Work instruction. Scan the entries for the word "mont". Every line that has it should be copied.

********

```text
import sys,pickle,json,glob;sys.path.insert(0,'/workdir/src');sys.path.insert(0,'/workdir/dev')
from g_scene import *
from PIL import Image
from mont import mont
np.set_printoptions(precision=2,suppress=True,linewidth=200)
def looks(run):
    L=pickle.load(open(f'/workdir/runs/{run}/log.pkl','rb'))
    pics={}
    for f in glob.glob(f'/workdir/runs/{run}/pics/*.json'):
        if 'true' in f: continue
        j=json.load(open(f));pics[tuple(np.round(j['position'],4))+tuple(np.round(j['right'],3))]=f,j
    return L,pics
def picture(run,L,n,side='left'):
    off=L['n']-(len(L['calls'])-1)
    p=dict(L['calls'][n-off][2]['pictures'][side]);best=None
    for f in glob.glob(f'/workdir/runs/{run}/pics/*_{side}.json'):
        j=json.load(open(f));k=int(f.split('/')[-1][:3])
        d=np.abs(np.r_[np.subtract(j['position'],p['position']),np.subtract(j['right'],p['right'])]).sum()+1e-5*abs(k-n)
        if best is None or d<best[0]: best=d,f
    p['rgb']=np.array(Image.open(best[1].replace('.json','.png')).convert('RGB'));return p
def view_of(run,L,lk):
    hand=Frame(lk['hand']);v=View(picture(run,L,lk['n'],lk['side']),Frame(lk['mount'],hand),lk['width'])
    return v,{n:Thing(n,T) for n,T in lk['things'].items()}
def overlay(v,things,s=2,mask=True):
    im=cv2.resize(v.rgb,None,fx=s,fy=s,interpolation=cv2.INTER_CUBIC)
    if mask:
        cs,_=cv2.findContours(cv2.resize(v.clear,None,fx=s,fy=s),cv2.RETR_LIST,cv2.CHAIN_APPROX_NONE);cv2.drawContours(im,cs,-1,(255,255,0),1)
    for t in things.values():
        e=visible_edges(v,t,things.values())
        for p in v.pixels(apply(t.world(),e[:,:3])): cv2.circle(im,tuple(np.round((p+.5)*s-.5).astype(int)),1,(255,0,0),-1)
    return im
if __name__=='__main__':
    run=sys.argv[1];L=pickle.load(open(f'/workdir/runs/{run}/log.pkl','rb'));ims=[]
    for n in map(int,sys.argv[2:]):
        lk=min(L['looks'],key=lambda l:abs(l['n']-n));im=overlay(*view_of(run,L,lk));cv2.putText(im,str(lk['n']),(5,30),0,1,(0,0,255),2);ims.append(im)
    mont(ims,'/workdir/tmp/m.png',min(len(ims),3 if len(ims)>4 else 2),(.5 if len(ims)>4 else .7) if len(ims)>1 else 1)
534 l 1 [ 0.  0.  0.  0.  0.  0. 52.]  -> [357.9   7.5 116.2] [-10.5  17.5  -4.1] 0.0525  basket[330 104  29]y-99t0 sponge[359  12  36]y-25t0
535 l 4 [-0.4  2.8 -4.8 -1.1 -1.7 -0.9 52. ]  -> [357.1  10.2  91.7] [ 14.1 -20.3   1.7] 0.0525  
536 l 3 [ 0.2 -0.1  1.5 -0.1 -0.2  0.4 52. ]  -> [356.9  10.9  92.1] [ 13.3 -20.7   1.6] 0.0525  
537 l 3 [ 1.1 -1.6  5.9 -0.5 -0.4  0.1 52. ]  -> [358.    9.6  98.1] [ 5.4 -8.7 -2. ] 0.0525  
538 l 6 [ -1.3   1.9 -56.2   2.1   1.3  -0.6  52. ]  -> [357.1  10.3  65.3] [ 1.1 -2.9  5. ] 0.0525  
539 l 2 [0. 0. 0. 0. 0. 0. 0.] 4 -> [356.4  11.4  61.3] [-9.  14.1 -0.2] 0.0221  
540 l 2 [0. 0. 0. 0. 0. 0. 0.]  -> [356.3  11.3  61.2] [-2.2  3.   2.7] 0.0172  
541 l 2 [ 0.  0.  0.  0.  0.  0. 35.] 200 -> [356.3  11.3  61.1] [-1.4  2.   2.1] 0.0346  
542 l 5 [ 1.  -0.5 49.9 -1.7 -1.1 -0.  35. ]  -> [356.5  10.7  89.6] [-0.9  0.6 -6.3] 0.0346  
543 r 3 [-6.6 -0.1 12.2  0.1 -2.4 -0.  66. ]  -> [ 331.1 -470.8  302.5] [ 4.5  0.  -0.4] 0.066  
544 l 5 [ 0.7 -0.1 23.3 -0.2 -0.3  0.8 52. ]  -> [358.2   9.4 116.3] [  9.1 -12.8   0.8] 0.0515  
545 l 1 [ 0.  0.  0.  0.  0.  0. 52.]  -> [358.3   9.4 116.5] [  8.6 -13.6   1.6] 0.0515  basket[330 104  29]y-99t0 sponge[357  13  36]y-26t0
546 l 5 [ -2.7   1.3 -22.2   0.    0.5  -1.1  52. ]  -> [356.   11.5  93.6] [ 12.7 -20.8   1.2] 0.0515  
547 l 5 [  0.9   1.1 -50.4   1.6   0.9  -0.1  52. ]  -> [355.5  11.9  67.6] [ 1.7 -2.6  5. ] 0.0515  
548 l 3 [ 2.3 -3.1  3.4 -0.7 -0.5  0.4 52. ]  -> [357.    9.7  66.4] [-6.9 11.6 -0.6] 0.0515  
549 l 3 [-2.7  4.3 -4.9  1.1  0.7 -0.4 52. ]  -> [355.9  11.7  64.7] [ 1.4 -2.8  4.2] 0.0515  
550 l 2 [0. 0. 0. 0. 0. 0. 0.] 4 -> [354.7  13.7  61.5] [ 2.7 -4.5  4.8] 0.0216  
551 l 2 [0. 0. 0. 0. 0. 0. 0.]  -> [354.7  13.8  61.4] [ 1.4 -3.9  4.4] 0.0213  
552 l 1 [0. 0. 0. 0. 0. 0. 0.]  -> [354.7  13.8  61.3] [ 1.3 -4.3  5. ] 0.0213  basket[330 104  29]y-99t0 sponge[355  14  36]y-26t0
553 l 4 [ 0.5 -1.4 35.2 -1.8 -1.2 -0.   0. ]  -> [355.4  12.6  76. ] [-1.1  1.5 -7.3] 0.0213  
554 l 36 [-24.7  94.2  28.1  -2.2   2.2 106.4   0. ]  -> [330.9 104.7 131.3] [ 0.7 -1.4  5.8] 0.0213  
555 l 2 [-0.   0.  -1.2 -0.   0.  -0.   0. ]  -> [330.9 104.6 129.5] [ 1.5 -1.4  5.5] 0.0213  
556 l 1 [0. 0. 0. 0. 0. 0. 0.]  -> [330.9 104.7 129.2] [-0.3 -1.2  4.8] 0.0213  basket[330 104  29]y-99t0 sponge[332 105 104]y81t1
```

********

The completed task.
from mont import mont
    mont(ims,'/workdir/tmp/m.png',min(len(ims),3 if len(ims)>4 else 2),(.5 if len(ims)>4 else .7) if len(ims)>1 else 1)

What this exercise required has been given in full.